Chade Alejandro R, Rodriguez-Porcel Martin, Herrmann Joerg, Zhu Xiangyang, Grande Joseph P, Napoli Claudio, Lerman Amir, Lerman Lilach O
Department of Internal Medicine, Division of Hypertension, Mayo Clinic, 200 First Street SW, Rochester, MN 55905, USA.
J Am Soc Nephrol. 2004 Apr;15(4):958-66. doi: 10.1097/01.asn.0000117774.83396.e9.
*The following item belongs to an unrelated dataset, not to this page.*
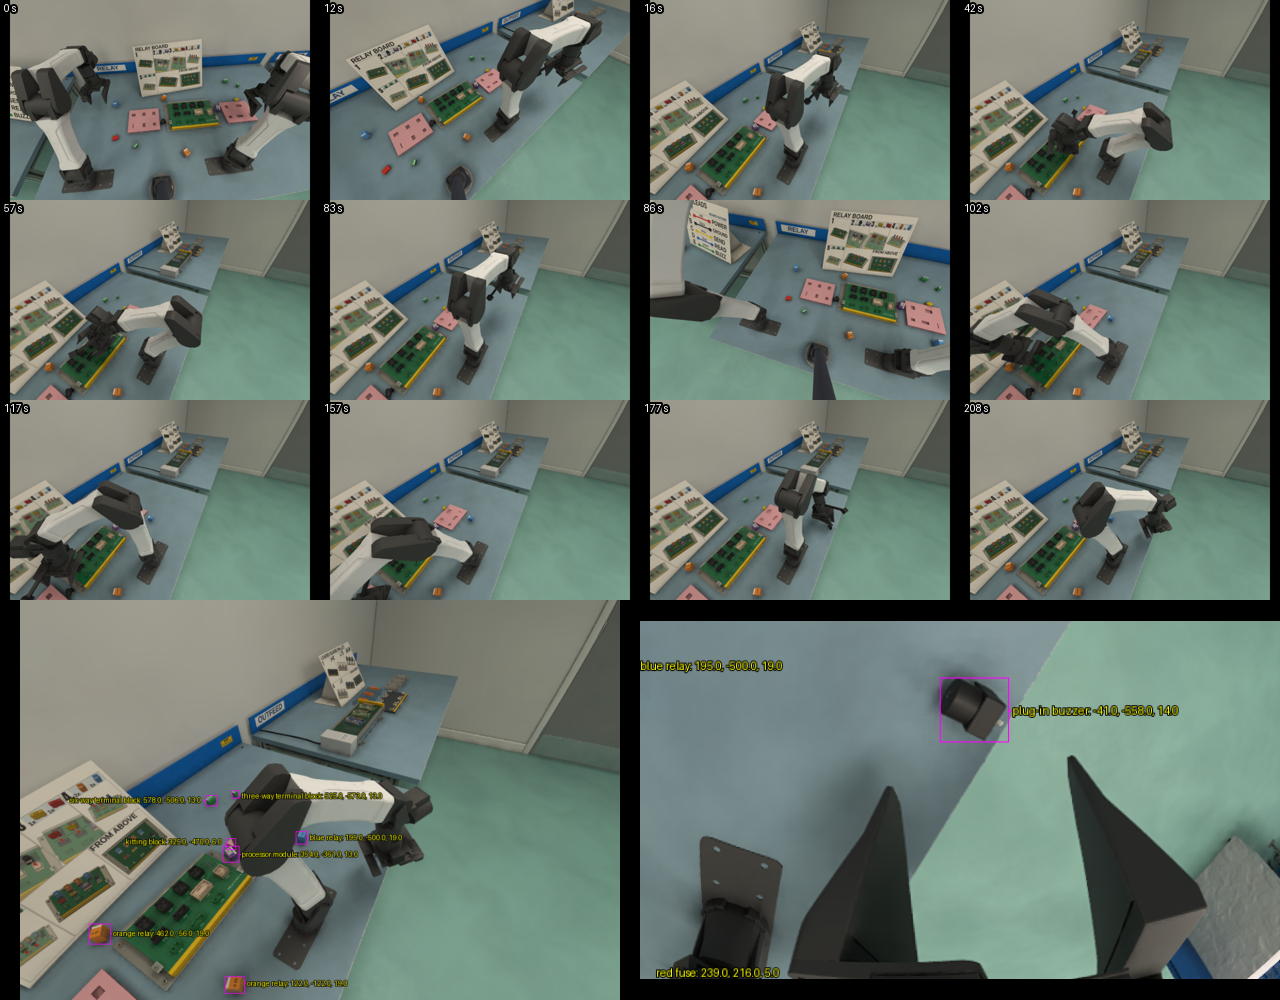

Atherosclerotic renovascular disease (RVD) amplifies damage in a stenotic kidney by inducing pro-inflammatory mechanisms and disrupting tissue remodeling. Oxidative stress is increased in RVD, but its direct contribution to renal injury has not been fully established. The authors hypothesized that chronic antioxidant intervention in RVD would improve renal function and attenuate tissue injury. Single-kidney hemodynamics and function at baseline and during vasoactive challenge were quantified using electron-beam computed tomography in pigs after 12 wk of experimental RVD (simulated by concurrent hypercholesterolemia and renal artery stenosis, n = 7), RVD daily supplemented with antioxidant vitamins C (1 g), and E (100 IU/kg) (RVD+Vitamins, n = 7), or controls (normal, n = 7). Renal tissue was studied ex vivo using Western blot analysis and immunohistochemistry. Basal renal blood flow (RBF) and glomerular filtration rate (GFR) were similarly decreased in the stenotic kidney of both RVD groups. RBF and GFR response to acetylcholine was blunted in RVD, but significantly improved in RVD+Vitamins (P < 0.05 versus RVD). RVD+Vitamins also showed increased renal expression of endothelial nitric oxide synthase (eNOS) and decreased expression of NAD(P)H-oxidase, nitrotyrosine, inducible-NOS, and NF-kappaB, suggesting decreased superoxide abundance and inflammation. Furthermore, decreased expression of pro-fibrotic factors in RVD+Vitamins was accompanied by augmented expression of extracellular (matrix metalloproteinase-2) and intracellular (ubiquitin) protein degradation systems, resulting in significantly attenuated glomerulosclerosis and renal fibrosis. In conclusion, chronic antioxidant intervention in early experimental RVD improved renal functional responses, enhanced tissue remodeling, and decreased structural injury. This study supports critical pathogenic contribution of increased oxidative stress to renal injury and scarring in RVD and suggests a role for antioxidant strategies in preserving the atherosclerotic and ischemic kidney.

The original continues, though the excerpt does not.